The feature documentary Spanish Teen Rally (Estudiar en primavera) premiered at Cineteca Matadero Madrid. Centre for Contemporary Creation. It was well received by the media and has been screened internationally at various film festivals.

==Starting point==
In February 2012 the students of the Lluís Vives High school participated in several demonstrations to protest against the cutbacks in the educational budgets of the Valencian Autonomous Community. The police’s performance in those demonstrations was extremely controversial and appeared in many international media. This sparked the interest of Parents Associations and both Student and International Organisations, such as Amnesty International and Save the Children.

==Music==
The soundtrack is formed by the track "Law and Moral" of the band from Murcia Klaus & Kinski and a small piece of Joseph Carl Breil’s composition for the 1916 film Intolerance by D. W. Griffith.

"Law and Moral" is the leit motif of the documentary. The video clip repeatedly conveys, from a light hearted point of view, the attitude of the main characters in the film. This attitude on occasions is energetic and enthusiastic, and nihilist and disenchanted on others.

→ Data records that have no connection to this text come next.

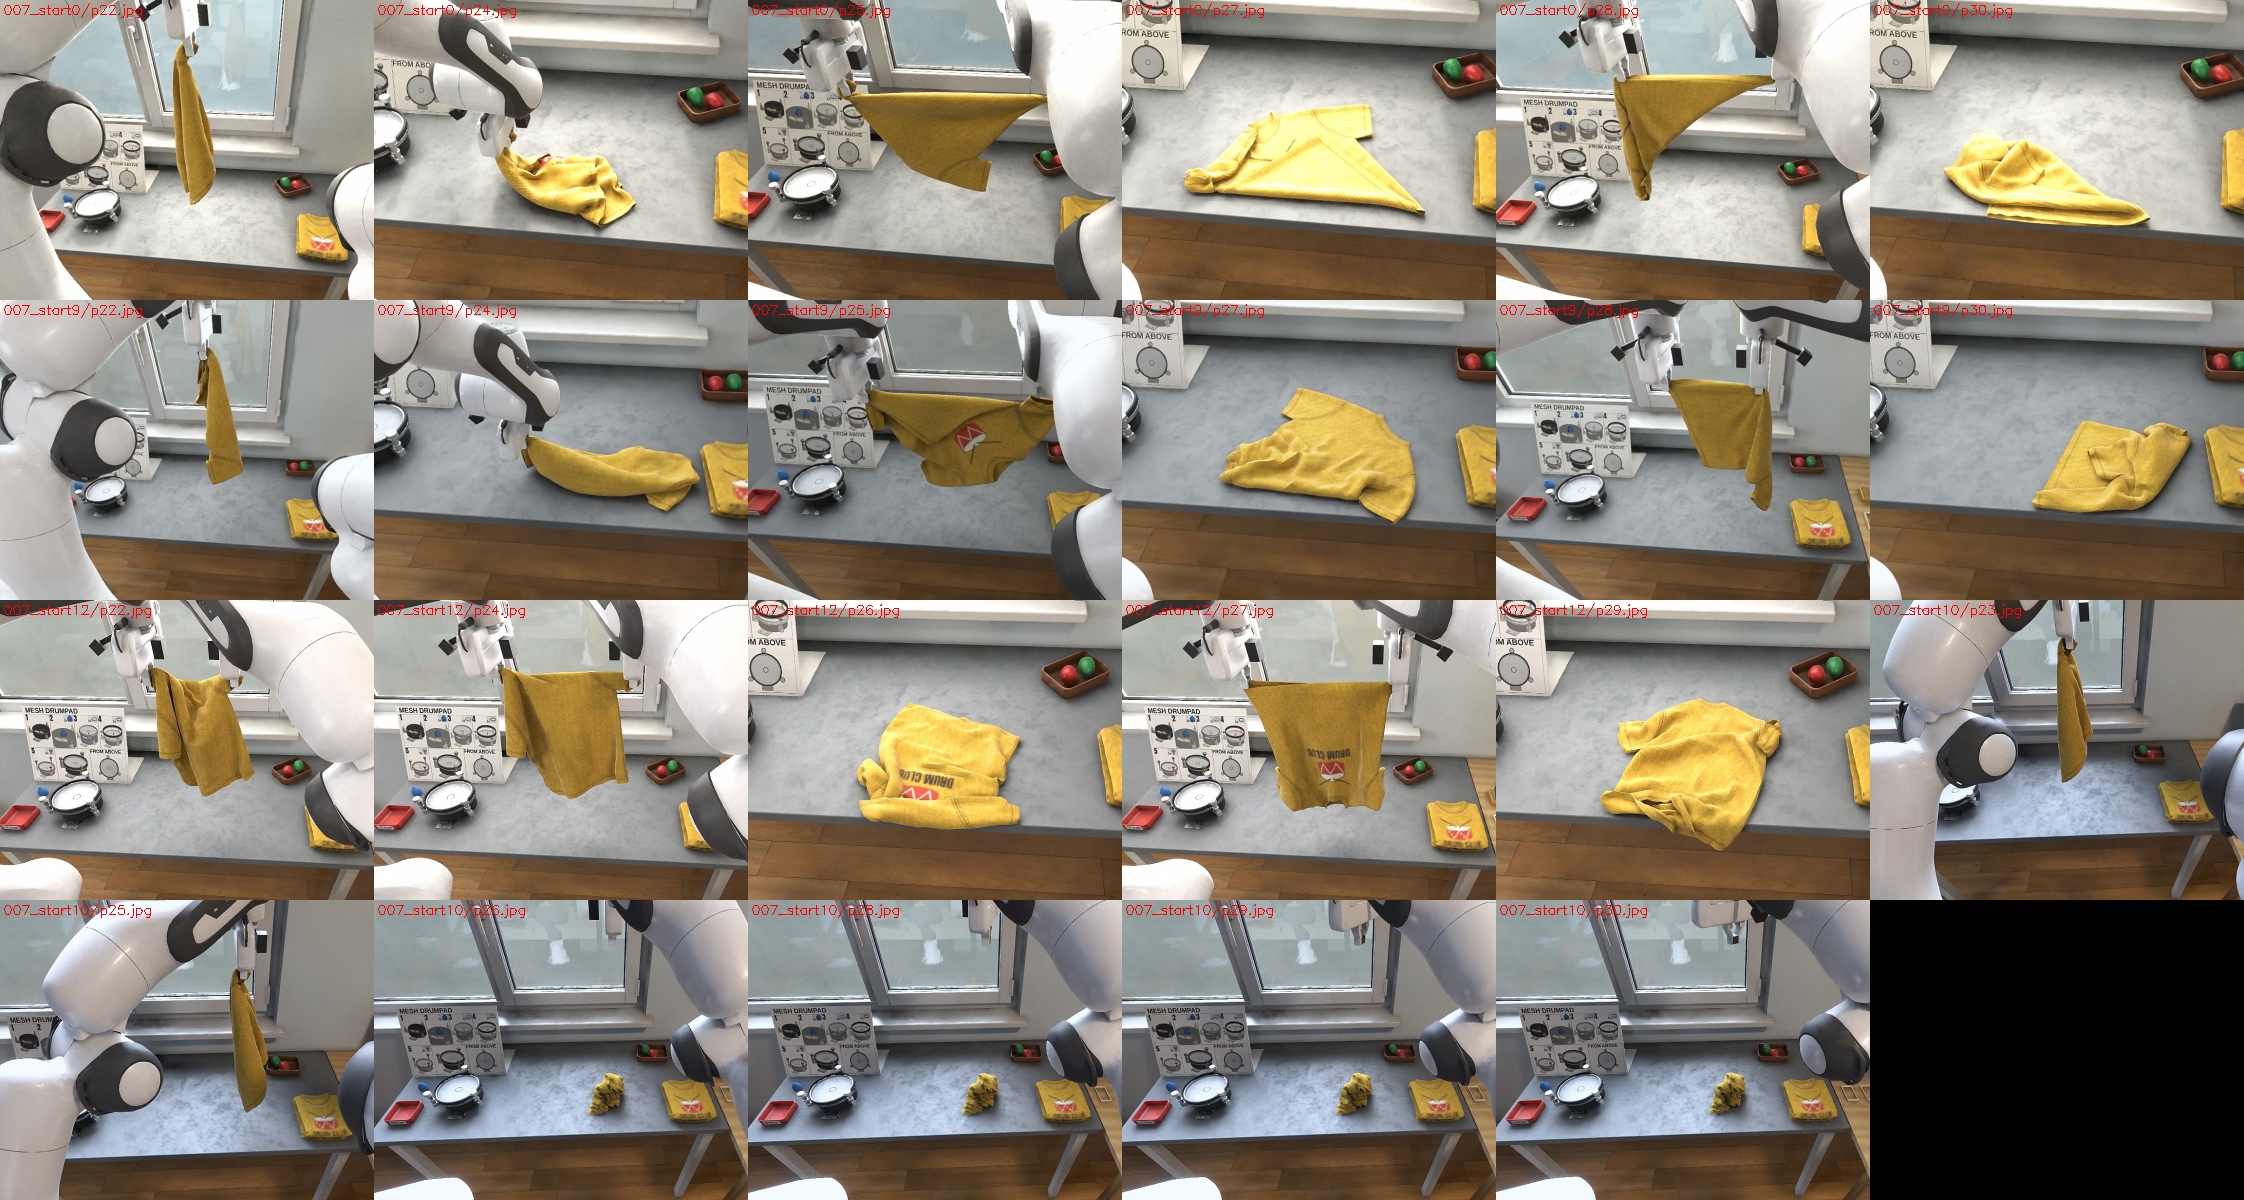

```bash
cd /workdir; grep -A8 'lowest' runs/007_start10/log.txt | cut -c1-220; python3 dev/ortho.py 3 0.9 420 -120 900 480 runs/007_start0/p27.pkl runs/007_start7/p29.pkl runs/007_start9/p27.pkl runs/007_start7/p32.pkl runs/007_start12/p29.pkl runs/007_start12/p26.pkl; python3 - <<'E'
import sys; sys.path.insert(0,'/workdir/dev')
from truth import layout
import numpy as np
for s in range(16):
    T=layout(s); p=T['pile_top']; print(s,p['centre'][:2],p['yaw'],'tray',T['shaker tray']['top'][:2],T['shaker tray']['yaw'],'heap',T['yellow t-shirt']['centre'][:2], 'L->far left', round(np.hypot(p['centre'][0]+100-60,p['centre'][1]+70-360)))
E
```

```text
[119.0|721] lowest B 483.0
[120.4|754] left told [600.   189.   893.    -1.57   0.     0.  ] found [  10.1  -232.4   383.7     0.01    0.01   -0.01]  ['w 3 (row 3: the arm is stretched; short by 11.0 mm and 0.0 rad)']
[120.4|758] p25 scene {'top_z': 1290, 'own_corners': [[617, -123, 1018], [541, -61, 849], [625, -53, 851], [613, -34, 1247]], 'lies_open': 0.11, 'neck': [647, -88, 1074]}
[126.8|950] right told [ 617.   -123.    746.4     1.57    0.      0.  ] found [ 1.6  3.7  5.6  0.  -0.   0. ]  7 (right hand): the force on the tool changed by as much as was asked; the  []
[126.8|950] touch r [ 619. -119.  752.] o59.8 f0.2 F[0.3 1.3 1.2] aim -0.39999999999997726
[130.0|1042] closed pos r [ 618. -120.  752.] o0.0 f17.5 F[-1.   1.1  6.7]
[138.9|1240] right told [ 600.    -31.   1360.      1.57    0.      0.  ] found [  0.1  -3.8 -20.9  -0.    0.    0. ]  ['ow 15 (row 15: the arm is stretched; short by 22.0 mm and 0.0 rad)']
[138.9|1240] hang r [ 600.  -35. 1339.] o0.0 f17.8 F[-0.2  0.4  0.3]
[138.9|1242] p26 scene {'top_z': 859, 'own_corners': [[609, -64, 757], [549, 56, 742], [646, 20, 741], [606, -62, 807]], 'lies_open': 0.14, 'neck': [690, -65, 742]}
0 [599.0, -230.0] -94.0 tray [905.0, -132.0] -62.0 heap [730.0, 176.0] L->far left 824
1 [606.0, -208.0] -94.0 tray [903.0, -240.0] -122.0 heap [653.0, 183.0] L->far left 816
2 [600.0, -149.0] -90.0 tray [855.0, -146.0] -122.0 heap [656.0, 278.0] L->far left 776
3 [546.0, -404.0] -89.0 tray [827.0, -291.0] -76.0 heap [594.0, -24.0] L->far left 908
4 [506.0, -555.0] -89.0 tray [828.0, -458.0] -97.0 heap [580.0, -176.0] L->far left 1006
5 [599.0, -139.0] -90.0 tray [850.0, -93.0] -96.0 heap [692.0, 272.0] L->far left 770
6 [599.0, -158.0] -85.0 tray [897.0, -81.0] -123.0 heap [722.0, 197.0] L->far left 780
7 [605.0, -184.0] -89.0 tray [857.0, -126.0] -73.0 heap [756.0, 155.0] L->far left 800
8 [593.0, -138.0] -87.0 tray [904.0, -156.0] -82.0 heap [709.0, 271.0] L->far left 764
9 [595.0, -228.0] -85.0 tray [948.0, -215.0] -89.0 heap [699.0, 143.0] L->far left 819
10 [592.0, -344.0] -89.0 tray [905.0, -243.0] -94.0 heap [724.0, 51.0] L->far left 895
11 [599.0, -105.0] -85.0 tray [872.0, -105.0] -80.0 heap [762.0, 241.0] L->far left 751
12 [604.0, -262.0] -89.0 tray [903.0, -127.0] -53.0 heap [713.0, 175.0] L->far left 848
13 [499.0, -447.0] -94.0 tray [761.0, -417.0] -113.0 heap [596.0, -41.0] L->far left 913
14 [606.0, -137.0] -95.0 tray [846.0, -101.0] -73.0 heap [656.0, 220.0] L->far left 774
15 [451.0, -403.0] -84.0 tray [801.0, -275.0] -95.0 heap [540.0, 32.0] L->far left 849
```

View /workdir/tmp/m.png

The musical segment of Intolerance belongs to the battle and fall of Babylonia (minute 90’). The film alternatively describes stories of injustice. Each of these stories, from different ages and cultures, share the themes of inhumanity, intolerance, hypocrisy, persecution, discrimination and injustice that different social, religious and political systems have reached throughout time.

Intolerance was restored in 1989 by Thames Television for Channel 4. The version that appears in Spanish Teen Rally is the digital recording by the Symphonic Radio Orchestra of Luxembourg conducted by Carl Davis.